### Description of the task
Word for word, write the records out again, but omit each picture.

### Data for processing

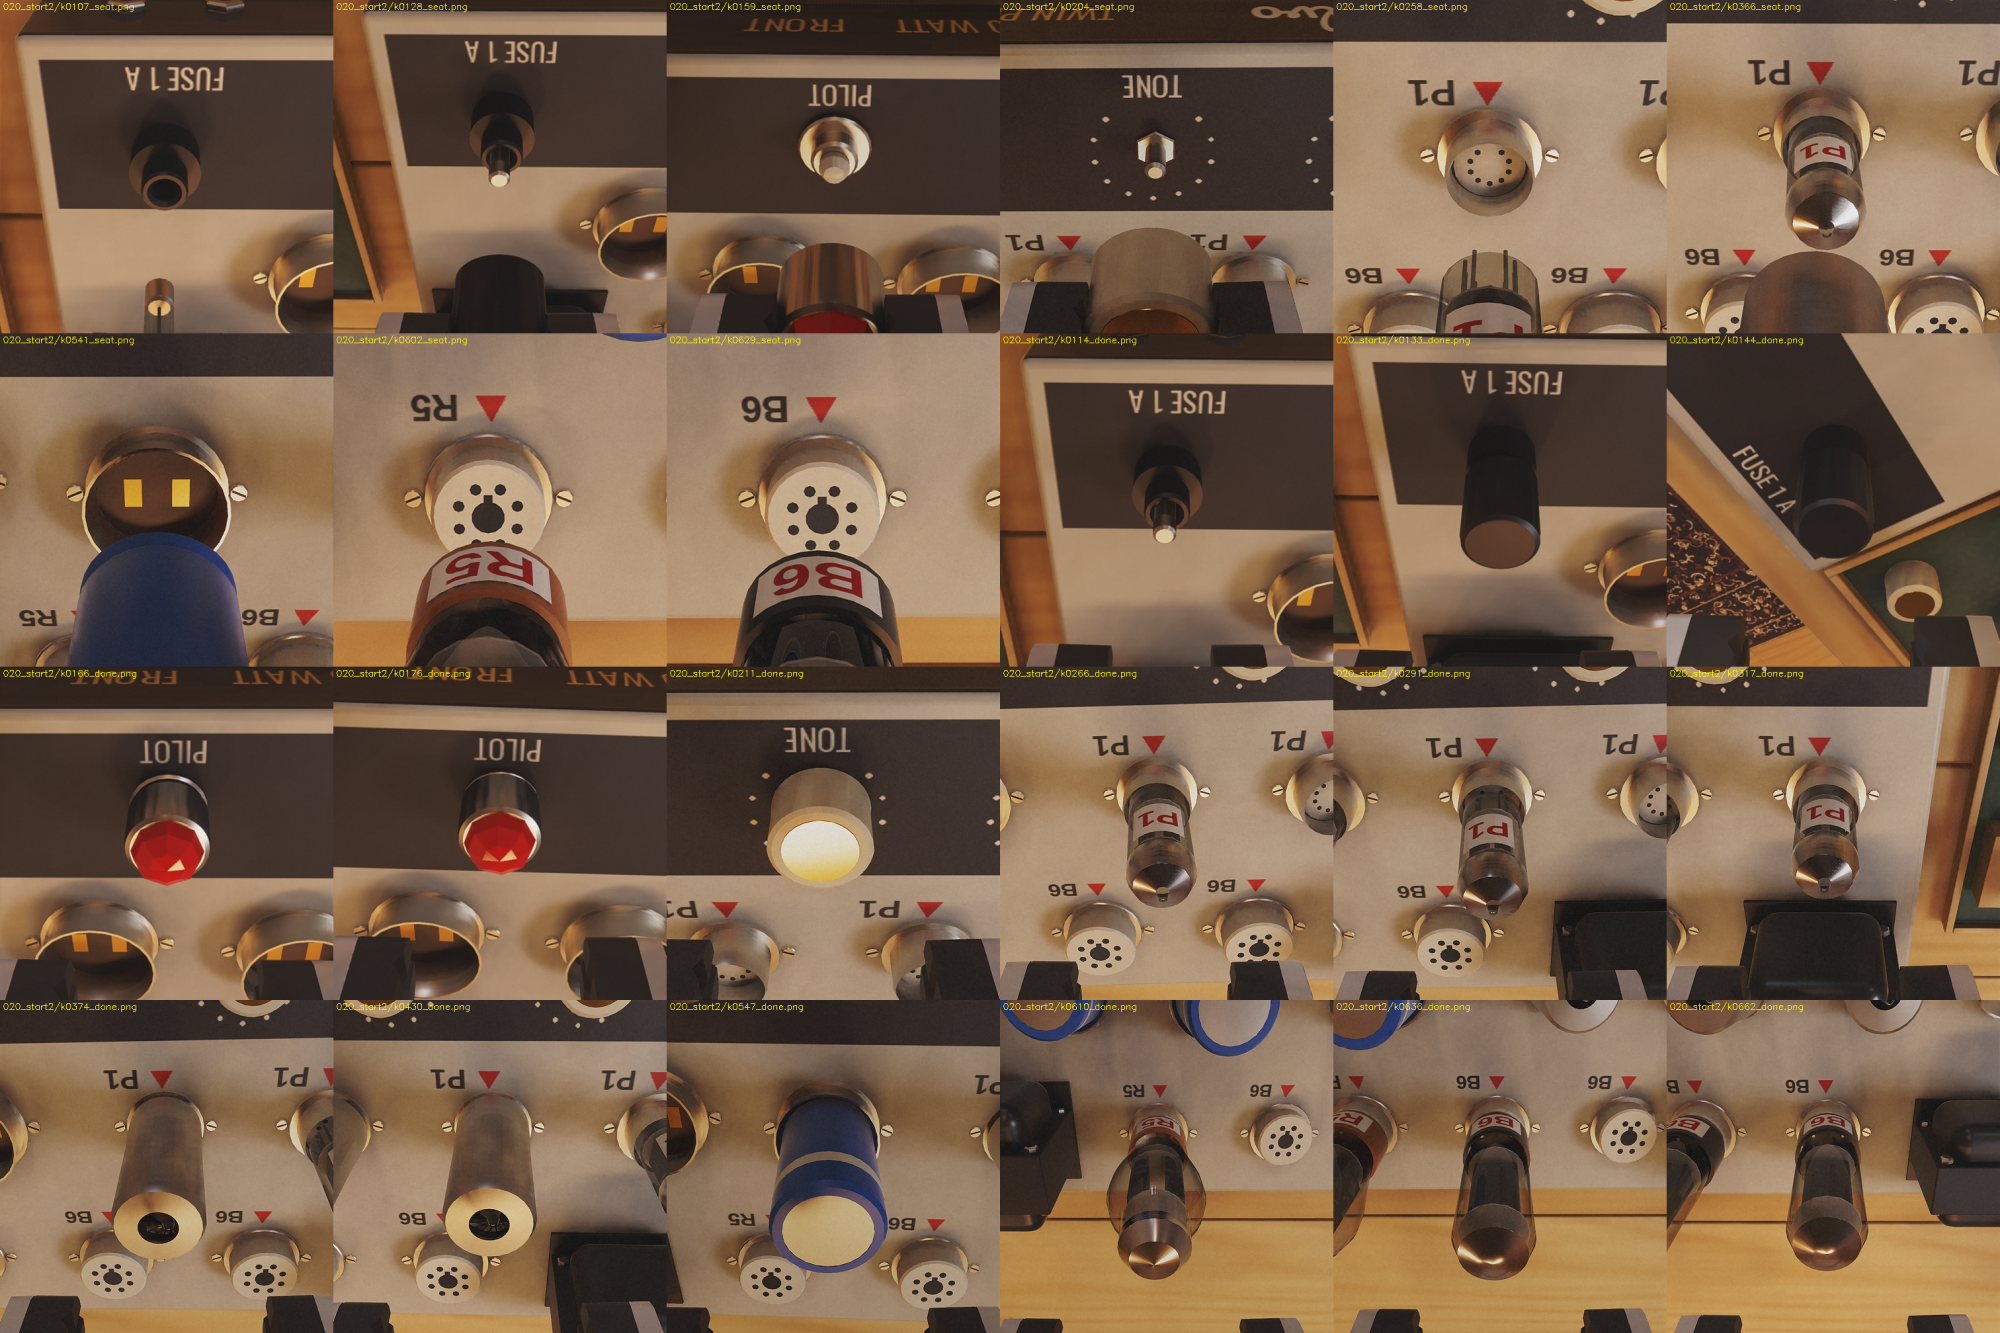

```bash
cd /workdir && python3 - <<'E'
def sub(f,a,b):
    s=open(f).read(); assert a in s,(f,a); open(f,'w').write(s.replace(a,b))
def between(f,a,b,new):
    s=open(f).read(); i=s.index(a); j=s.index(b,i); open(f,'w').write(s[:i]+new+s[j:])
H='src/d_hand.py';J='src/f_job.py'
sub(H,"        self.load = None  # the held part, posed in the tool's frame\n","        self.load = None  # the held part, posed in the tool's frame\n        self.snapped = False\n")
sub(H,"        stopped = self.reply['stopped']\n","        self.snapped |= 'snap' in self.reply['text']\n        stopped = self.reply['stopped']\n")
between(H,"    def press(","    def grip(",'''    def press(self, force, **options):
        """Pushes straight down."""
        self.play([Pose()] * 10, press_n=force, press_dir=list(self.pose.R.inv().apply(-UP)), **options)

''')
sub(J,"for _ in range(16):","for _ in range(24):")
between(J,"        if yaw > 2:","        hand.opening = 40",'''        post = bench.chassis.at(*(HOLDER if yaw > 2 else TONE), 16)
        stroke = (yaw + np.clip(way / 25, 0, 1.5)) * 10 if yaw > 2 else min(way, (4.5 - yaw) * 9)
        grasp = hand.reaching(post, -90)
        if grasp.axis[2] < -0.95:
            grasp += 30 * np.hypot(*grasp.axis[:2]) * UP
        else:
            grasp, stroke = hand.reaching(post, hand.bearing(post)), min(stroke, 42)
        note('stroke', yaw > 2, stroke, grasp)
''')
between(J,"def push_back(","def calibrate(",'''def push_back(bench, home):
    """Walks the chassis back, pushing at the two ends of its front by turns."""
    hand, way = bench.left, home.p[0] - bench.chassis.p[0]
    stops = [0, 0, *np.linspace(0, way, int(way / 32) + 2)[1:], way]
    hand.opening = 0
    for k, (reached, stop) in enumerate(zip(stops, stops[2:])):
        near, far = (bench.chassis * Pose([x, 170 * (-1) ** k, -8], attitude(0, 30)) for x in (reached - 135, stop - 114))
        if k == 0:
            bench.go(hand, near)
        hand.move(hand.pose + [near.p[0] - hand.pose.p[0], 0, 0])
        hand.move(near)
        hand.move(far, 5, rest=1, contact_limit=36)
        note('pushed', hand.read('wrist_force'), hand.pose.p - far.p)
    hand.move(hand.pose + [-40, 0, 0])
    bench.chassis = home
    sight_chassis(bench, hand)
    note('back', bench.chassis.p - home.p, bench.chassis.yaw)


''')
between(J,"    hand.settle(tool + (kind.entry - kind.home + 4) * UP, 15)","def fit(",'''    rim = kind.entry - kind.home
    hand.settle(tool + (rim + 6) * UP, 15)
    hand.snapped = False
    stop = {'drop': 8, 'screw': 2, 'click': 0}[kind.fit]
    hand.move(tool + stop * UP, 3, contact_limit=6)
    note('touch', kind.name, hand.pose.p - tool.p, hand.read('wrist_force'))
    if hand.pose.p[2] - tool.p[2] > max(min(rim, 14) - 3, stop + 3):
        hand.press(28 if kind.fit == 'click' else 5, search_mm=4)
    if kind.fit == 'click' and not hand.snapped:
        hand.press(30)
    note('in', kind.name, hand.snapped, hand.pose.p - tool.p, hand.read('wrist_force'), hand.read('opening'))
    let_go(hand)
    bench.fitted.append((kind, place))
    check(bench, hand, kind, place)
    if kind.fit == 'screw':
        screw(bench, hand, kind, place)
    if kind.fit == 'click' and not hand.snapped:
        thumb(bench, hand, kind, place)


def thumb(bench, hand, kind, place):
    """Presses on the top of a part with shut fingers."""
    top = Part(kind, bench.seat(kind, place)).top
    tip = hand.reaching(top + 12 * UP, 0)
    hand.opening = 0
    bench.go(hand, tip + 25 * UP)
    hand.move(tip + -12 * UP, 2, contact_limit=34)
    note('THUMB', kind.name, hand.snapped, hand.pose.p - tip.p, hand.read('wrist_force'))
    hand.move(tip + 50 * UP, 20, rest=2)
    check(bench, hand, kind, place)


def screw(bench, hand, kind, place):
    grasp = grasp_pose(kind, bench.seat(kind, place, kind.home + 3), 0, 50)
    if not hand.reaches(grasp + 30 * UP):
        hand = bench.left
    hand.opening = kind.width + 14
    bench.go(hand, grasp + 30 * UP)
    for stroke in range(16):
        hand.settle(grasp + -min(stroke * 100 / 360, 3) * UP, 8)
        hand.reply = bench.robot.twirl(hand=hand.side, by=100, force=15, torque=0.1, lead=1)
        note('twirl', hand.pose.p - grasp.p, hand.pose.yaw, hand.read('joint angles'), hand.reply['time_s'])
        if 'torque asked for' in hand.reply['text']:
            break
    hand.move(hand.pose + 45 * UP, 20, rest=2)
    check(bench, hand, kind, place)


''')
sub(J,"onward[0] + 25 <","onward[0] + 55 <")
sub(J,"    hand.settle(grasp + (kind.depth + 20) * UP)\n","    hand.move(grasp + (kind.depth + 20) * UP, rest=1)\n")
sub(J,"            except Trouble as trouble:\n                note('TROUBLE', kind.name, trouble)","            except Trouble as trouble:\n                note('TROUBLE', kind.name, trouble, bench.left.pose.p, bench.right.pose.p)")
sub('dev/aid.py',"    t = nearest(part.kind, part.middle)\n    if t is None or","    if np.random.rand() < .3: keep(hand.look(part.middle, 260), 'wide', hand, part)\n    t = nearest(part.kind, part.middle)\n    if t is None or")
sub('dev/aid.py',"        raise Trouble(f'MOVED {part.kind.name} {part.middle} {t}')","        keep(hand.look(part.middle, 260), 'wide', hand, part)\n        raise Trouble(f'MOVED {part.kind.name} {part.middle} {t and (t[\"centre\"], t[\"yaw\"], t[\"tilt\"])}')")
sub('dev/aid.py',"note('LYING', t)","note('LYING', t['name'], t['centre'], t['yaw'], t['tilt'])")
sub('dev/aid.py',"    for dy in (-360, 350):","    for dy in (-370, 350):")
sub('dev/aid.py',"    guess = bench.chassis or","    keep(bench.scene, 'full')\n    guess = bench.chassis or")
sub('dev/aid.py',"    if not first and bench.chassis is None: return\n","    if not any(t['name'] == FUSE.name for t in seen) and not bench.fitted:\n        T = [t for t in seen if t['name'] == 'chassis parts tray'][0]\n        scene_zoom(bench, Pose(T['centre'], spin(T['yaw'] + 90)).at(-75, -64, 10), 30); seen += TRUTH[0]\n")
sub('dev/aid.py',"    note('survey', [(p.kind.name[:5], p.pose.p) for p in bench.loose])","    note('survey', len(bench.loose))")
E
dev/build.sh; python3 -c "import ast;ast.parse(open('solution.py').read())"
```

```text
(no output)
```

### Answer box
```bash
cd /workdir && python3 - <<'E'
def sub(f,a,b):
    s=open(f).read(); assert a in s,(f,a); open(f,'w').write(s.replace(a,b))
def between(f,a,b,new):
    s=open(f).read(); i=s.index(a); j=s.index(b,i); open(f,'w').write(s[:i]+new+s[j:])
H='src/d_hand.py';J='src/f_job.py'
sub(H,"        self.load = None  # the held part, posed in the tool's frame\n","        self.load = None  # the held part, posed in the tool's frame\n        self.snapped = False\n")
sub(H,"        stopped = self.reply['stopped']\n","        self.snapped |= 'snap' in self.reply['text']\n        stopped = self.reply['stopped']\n")
between(H,"    def press(","    def grip(",'''    def press(self, force, **options):
        """Pushes straight down."""
        self.play([Pose()] * 10, press_n=force, press_dir=list(self.pose.R.inv().apply(-UP)), **options)

''')
sub(J,"for _ in range(16):","for _ in range(24):")
between(J,"        if yaw > 2:","        hand.opening = 40",'''        post = bench.chassis.at(*(HOLDER if yaw > 2 else TONE), 16)
        stroke = (yaw + np.clip(way / 25, 0, 1.5)) * 10 if yaw > 2 else min(way, (4.5 - yaw) * 9)
        grasp = hand.reaching(post, -90)
        if grasp.axis[2] < -0.95:
            grasp += 30 * np.hypot(*grasp.axis[:2]) * UP
        else:
            grasp, stroke = hand.reaching(post, hand.bearing(post)), min(stroke, 42)
        note('stroke', yaw > 2, stroke, grasp)
''')
between(J,"def push_back(","def calibrate(",'''def push_back(bench, home):
    """Walks the chassis back, pushing at the two ends of its front by turns."""
    hand, way = bench.left, home.p[0] - bench.chassis.p[0]
    stops = [0, 0, *np.linspace(0, way, int(way / 32) + 2)[1:], way]
    hand.opening = 0
    for k, (reached, stop) in enumerate(zip(stops, stops[2:])):
        near, far = (bench.chassis * Pose([x, 170 * (-1) ** k, -8], attitude(0, 30)) for x in (reached - 135, stop - 114))
        if k == 0:
            bench.go(hand, near)
        hand.move(hand.pose + [near.p[0] - hand.pose.p[0], 0, 0])
        hand.move(near)
        hand.move(far, 5, rest=1, contact_limit=36)
        note('pushed', hand.read('wrist_force'), hand.pose.p - far.p)
    hand.move(hand.pose + [-40, 0, 0])
    bench.chassis = home
    sight_chassis(bench, hand)
    note('back', bench.chassis.p - home.p, bench.chassis.yaw)


''')
between(J,"    hand.settle(tool + (kind.entry - kind.home + 4) * UP, 15)","def fit(",'''    rim = kind.entry - kind.home
    hand.settle(tool + (rim + 6) * UP, 15)
    hand.snapped = False
    stop = {'drop': 8, 'screw': 2, 'click': 0}[kind.fit]
    hand.move(tool + stop * UP, 3, contact_limit=6)
    note('touch', kind.name, hand.pose.p - tool.p, hand.read('wrist_force'))
    if hand.pose.p[2] - tool.p[2] > max(min(rim, 14) - 3, stop + 3):
        hand.press(28 if kind.fit == 'click' else 5, search_mm=4)
    if kind.fit == 'click' and not hand.snapped:
        hand.press(30)
    note('in', kind.name, hand.snapped, hand.pose.p - tool.p, hand.read('wrist_force'), hand.read('opening'))
    let_go(hand)
    bench.fitted.append((kind, place))
    check(bench, hand, kind, place)
    if kind.fit == 'screw':
        screw(bench, hand, kind, place)
    if kind.fit == 'click' and not hand.snapped:
        thumb(bench, hand, kind, place)


def thumb(bench, hand, kind, place):
    """Presses on the top of a part with shut fingers."""
    top = Part(kind, bench.seat(kind, place)).top
    tip = hand.reaching(top + 12 * UP, 0)
    hand.opening = 0
    bench.go(hand, tip + 25 * UP)
    hand.move(tip + -12 * UP, 2, contact_limit=34)
    note('THUMB', kind.name, hand.snapped, hand.pose.p - tip.p, hand.read('wrist_force'))
    hand.move(tip + 50 * UP, 20, rest=2)
    check(bench, hand, kind, place)


def screw(bench, hand, kind, place):
    grasp = grasp_pose(kind, bench.seat(kind, place, kind.home + 3), 0, 50)
    if not hand.reaches(grasp + 30 * UP):
        hand = bench.left
    hand.opening = kind.width + 14
    bench.go(hand, grasp + 30 * UP)
    for stroke in range(16):
        hand.settle(grasp + -min(stroke * 100 / 360, 3) * UP, 8)
        hand.reply = bench.robot.twirl(hand=hand.side, by=100, force=15, torque=0.1, lead=1)
        note('twirl', hand.pose.p - grasp.p, hand.pose.yaw, hand.read('joint angles'), hand.reply['time_s'])
        if 'torque asked for' in hand.reply['text']:
            break
    hand.move(hand.pose + 45 * UP, 20, rest=2)
    check(bench, hand, kind, place)


''')
sub(J,"onward[0] + 25 <","onward[0] + 55 <")
sub(J,"    hand.settle(grasp + (kind.depth + 20) * UP)\n","    hand.move(grasp + (kind.depth + 20) * UP, rest=1)\n")
sub(J,"            except Trouble as trouble:\n                note('TROUBLE', kind.name, trouble)","            except Trouble as trouble:\n                note('TROUBLE', kind.name, trouble, bench.left.pose.p, bench.right.pose.p)")
sub('dev/aid.py',"    t = nearest(part.kind, part.middle)\n    if t is None or","    if np.random.rand() < .3: keep(hand.look(part.middle, 260), 'wide', hand, part)\n    t = nearest(part.kind, part.middle)\n    if t is None or")
sub('dev/aid.py',"        raise Trouble(f'MOVED {part.kind.name} {part.middle} {t}')","        keep(hand.look(part.middle, 260), 'wide', hand, part)\n        raise Trouble(f'MOVED {part.kind.name} {part.middle} {t and (t[\"centre\"], t[\"yaw\"], t[\"tilt\"])}')")
sub('dev/aid.py',"note('LYING', t)","note('LYING', t['name'], t['centre'], t['yaw'], t['tilt'])")
sub('dev/aid.py',"    for dy in (-360, 350):","    for dy in (-370, 350):")
sub('dev/aid.py',"    guess = bench.chassis or","    keep(bench.scene, 'full')\n    guess = bench.chassis or")
sub('dev/aid.py',"    if not first and bench.chassis is None: return\n","    if not any(t['name'] == FUSE.name for t in seen) and not bench.fitted:\n        T = [t for t in seen if t['name'] == 'chassis parts tray'][0]\n        scene_zoom(bench, Pose(T['centre'], spin(T['yaw'] + 90)).at(-75, -64, 10), 30); seen += TRUTH[0]\n")
sub('dev/aid.py',"    note('survey', [(p.kind.name[:5], p.pose.p) for p in bench.loose])","    note('survey', len(bench.loose))")
E
dev/build.sh; python3 -c "import ast;ast.parse(open('solution.py').read())"
```

```text
(no output)
```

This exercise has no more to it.